#45: Some Like It Hot
Release Date: March 29th, 1959
Format: Theater (The Frida Cinema in Santa Ana, CA)
Written by: I.A.L. Diamond and Billy Wilder
Directed by: Billy Wilder
4 Stars
I’m embarrassed to admit how little of Billy Wilder’s filmography I’ve seen. This is the first time that I've seen Some Like It Hot. Additionally I’ve seen Wilder’s Double Indemnity, Sunset Boulevard, and The Apartment, all of which I think are excellent. But this leaves out other Wilder films such as The Lost Weekend, Ace in the Hole, Stalag 17, Sabrina, Fortune Cookie, etc etc etc (he made lots of movies).
There just weren’t any Wilder films at my mom’s or dad’s houses. And if I’m a teenager at the video store in the late ‘90s/early ‘00s, I’m not reaching for a black and white Jack Lemmon-in-drag movie (at this point I knew him as one of the old guys in Grumpy Old Men). I don’t care how funny the boomers tell me it is.
Well, Some Like It Hot is that funny. And well-constructed. Now that my Wilder viewing is up to four films, the thing that stands out the most about them is the quality of their construction. The beats are right, the performances are memorable, and the scripts are lean. There is no fat on the bone. The pace, especially for ‘40s and ‘50s films, is brisk and efficient. As a viewer, you just find yourself at total ease while watching a Wilder film. He’s got it, I can relax.
And laugh. Some Like It Hot has tons of laughs. D and I saw it at The Frida Cinema in front of a packed house and it came alive on the big screen. It sparked. It’s an original, high-concept comedy with big stars and smart, but always silly, hijinks.
It’s a dead genre, which is sad. I mentioned this similar type of sadness in my review of The Rock (#42), an action movie with practical effects and on-location shooting in downtown San Francisco and Alcatraz. I wrote that it’s not economically feasible to shoot a movie like that anymore, to the detriment of fans of action movies.
The production costs of Some Like It Hot are perfectly feasible economically today, that’s not the problem. So why don’t they make high-concept comedies like this anymore? I’m not sure there are filmmakers and writers that are funny enough to make them. Or maybe they are being made, but they’re not funny and make no cultural impact. It’s not a big mystery to me why comedy has migrated away from the big screen in the 2020s to stand-up comedy, which is as big as it’s been since the 1980s. Comedy on film is difficult.
Imagine putting, let’s say, Timothee Chalamet and Daniel Radcliffe in drag as two down-on-their-luck musicians trying to play in an all-women jazz band. It’s an insane high wire act for any director and it would need an airtight script. The risk to reward ratio is awful, and you could imagine it immediately getting roasted on social media and meme’d to death on the internet.

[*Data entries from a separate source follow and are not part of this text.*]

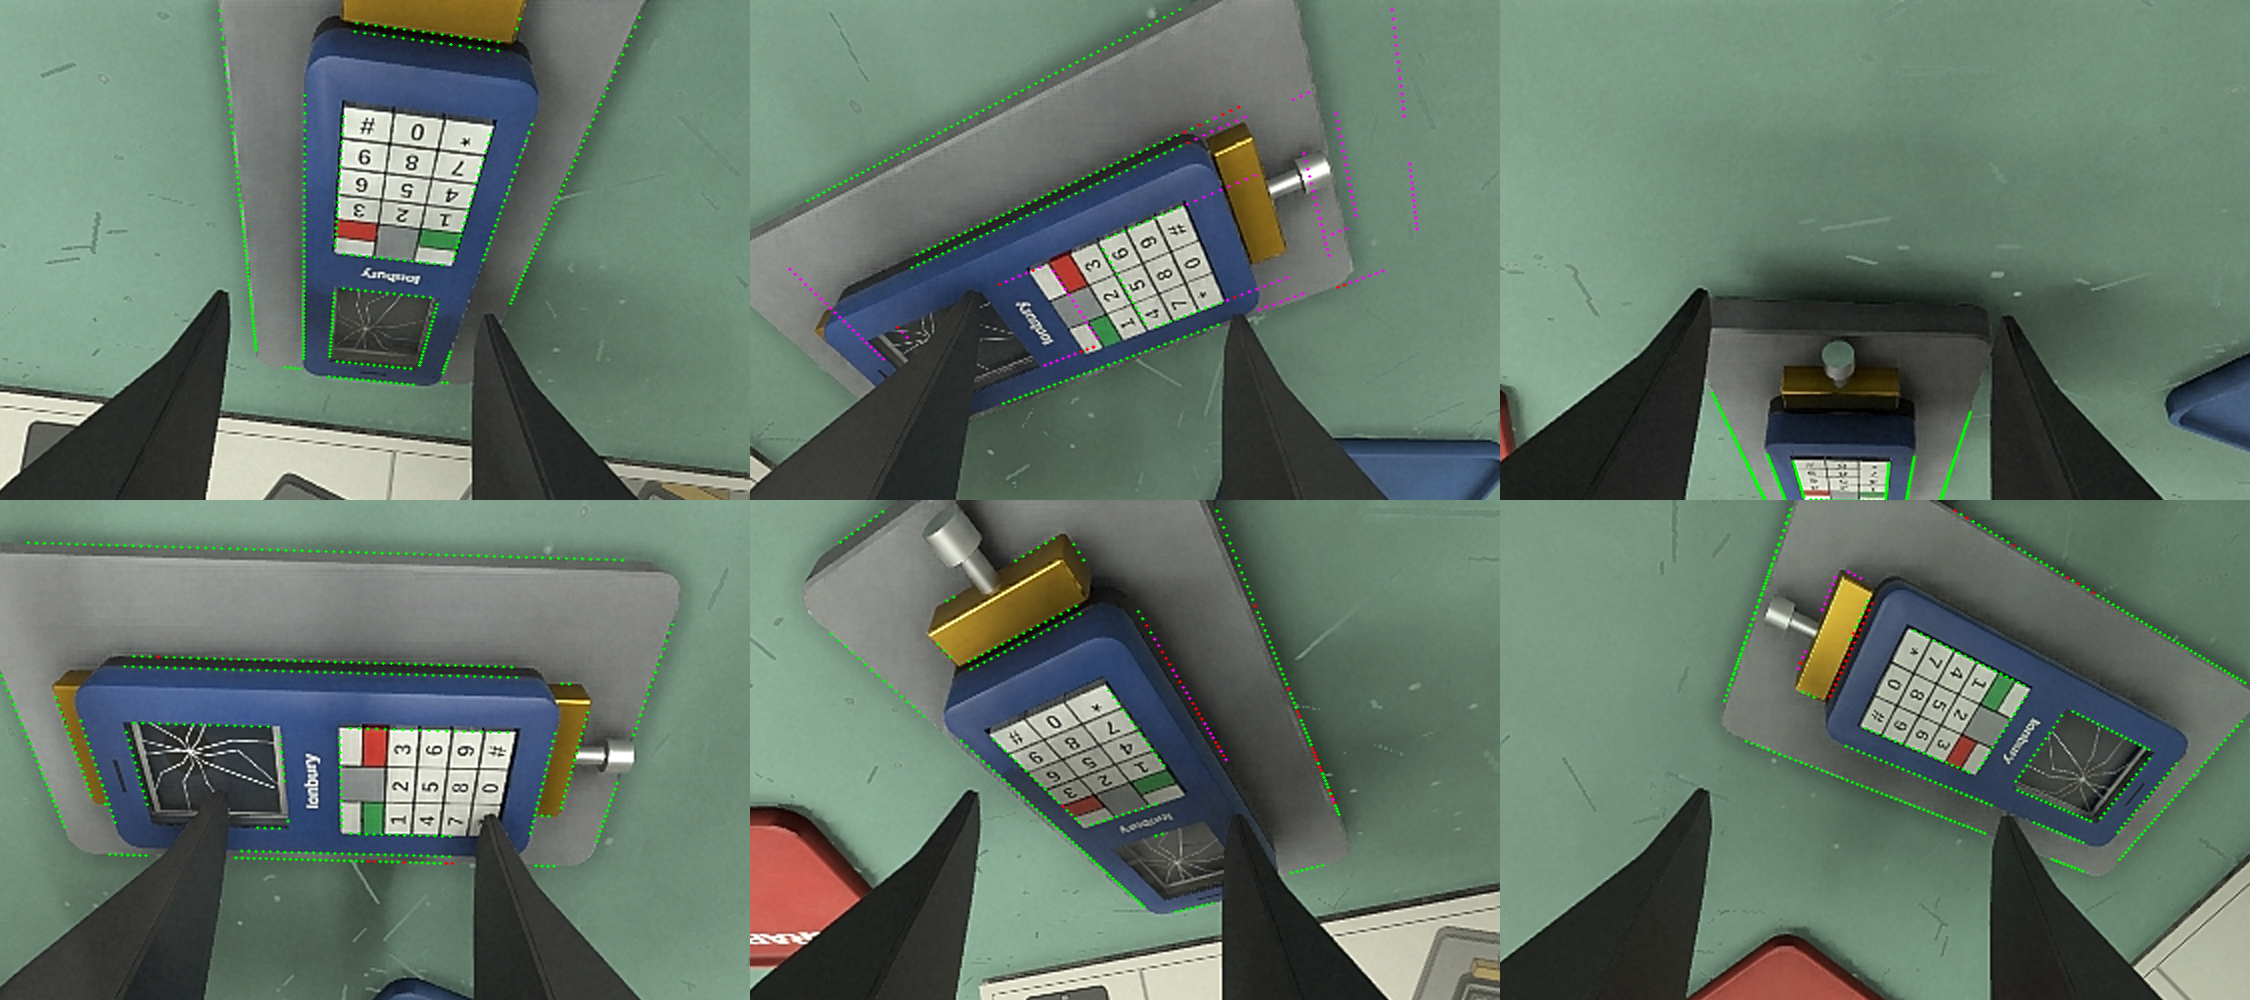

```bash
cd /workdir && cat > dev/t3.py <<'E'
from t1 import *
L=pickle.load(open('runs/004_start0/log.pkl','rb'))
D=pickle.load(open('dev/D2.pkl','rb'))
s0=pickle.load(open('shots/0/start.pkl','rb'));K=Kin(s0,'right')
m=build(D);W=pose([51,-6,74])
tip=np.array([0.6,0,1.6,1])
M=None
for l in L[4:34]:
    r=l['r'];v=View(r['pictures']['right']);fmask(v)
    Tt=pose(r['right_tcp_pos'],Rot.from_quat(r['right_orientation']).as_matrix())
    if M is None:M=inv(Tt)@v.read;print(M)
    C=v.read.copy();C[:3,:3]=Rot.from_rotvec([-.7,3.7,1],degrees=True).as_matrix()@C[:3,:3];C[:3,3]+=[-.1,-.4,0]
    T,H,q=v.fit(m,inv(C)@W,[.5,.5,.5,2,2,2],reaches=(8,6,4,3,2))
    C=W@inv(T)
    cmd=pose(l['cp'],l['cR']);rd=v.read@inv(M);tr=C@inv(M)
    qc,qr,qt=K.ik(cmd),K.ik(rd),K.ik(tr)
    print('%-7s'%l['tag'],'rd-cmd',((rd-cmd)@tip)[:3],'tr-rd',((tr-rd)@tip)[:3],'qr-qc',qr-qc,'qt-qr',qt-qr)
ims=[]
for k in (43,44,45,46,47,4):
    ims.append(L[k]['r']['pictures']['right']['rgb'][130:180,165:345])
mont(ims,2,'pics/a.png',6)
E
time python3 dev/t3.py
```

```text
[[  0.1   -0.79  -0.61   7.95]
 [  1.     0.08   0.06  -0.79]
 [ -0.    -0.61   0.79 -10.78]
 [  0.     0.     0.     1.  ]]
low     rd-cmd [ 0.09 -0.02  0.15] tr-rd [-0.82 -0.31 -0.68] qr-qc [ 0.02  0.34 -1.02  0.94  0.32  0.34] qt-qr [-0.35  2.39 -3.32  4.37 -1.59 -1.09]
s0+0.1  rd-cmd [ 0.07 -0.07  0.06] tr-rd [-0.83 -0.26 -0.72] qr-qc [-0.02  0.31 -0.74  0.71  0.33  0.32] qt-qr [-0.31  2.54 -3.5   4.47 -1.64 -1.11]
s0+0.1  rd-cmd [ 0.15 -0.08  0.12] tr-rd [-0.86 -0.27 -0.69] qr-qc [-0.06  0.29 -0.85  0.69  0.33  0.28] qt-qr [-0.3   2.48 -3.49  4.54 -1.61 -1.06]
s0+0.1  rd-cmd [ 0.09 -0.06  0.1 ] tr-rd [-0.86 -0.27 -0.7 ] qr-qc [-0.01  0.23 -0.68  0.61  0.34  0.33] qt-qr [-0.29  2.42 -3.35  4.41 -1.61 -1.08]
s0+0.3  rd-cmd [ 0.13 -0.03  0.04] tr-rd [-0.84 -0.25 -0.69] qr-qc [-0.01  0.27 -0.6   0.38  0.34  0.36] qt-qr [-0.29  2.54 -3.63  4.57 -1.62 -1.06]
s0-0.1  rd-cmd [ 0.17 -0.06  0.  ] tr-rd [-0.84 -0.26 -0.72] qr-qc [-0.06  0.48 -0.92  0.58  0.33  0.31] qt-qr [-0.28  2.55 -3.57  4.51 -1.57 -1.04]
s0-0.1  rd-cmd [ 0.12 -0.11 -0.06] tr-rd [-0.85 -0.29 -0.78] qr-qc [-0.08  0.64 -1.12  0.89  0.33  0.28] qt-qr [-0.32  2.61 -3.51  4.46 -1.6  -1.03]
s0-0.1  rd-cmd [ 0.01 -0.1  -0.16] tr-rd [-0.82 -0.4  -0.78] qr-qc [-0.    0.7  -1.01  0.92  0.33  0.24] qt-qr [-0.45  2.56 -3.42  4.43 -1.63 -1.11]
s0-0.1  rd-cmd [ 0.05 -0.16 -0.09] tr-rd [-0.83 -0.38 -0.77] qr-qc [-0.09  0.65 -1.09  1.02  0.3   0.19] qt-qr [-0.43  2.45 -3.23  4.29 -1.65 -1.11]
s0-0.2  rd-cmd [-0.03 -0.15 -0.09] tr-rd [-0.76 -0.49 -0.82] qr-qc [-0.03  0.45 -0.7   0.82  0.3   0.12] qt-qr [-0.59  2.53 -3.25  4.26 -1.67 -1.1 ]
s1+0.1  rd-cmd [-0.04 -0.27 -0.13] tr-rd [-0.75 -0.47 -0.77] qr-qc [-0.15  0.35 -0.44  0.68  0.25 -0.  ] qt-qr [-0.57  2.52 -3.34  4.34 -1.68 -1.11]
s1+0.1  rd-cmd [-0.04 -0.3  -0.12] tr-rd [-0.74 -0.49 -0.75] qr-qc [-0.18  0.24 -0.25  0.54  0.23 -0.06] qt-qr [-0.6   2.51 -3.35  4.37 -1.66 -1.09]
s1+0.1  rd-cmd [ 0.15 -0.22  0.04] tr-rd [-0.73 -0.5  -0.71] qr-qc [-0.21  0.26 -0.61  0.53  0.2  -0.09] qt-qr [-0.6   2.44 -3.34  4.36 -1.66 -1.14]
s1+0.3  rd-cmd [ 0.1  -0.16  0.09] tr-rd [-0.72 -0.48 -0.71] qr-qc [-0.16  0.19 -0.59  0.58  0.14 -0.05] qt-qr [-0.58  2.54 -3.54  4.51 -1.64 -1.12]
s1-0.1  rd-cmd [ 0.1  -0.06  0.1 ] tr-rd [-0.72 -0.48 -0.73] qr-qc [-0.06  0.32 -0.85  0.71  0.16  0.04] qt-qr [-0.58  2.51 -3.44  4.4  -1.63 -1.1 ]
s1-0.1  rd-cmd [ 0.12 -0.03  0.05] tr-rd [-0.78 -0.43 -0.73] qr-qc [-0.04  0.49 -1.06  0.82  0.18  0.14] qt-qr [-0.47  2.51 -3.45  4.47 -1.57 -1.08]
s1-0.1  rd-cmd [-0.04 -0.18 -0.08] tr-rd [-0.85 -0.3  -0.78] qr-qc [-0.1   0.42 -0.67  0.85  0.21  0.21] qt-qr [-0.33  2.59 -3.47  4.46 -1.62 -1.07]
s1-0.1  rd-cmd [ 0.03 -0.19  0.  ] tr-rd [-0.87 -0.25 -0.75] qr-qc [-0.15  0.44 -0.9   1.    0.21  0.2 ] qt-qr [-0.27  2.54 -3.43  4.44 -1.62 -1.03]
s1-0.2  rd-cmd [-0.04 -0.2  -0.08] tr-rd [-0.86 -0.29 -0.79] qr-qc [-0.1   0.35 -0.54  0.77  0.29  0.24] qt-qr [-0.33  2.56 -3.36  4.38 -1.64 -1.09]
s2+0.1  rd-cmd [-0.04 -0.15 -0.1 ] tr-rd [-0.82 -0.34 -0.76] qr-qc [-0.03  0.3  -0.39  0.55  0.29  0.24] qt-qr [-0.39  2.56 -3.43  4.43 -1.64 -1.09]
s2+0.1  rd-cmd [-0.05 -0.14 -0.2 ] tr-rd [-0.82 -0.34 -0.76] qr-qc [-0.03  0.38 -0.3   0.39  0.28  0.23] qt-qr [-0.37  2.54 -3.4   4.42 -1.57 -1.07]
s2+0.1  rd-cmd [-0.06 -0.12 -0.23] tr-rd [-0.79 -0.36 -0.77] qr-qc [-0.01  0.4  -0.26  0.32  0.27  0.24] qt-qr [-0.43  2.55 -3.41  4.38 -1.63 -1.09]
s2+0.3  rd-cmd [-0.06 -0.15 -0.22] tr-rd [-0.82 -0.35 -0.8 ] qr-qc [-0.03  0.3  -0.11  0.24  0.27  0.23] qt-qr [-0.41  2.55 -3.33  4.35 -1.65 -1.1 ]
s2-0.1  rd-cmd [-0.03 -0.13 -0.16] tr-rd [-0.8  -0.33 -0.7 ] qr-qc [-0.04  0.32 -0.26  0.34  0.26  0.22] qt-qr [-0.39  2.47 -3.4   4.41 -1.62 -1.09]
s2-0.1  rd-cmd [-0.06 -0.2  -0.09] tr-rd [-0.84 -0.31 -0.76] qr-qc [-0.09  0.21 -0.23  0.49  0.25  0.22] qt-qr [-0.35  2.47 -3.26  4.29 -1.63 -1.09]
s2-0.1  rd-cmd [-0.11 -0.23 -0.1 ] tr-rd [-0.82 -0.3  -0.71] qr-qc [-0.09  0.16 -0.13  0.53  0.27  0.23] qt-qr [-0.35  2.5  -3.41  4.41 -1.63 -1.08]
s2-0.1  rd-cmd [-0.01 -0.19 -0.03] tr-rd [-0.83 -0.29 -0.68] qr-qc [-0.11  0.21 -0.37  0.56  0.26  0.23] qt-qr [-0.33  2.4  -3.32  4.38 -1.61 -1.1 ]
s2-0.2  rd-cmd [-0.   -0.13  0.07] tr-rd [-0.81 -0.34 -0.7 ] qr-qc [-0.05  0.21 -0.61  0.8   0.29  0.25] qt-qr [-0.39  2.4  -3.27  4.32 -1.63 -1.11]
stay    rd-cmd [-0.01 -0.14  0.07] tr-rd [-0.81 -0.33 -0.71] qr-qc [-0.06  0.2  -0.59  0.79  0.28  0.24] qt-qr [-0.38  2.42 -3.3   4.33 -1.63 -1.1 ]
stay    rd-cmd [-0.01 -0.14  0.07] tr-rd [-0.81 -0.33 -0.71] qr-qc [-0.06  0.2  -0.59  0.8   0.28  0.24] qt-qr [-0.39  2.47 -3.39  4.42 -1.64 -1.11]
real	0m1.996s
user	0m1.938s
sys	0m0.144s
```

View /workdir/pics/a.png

You might be asking, but what about Barbie? Is that not a high-concept comedy, that took artistic and comedic risks, that was funny, that made a cultural impact? Yes, it was. I suppose it was the exception that proves the rule, and it’s partly why that movie was a huge success. There is an appetite for well-written, original comedies, but they’re risky to make and let’s face it, nobody likes to bomb. A mediocre drama can be politely tolerated in a theater, but a mediocre comedy can make you wince. Maybe Barbie’s success will open the door to other creative, risk-taking comedies. Hopefully.
In my research of Some Like It Hot, I came across a Billy Wilder interview where he said he makes his movies for himself and his ten best friends, and that anyone that sets out to make a hit for the public is only sacrificing their soul. In 2024, in the competition for clicks and likes and the international market, this seems like a quaint thought. And ironic, since a dozen Wilder movies have lived on in the public consciousness for decades.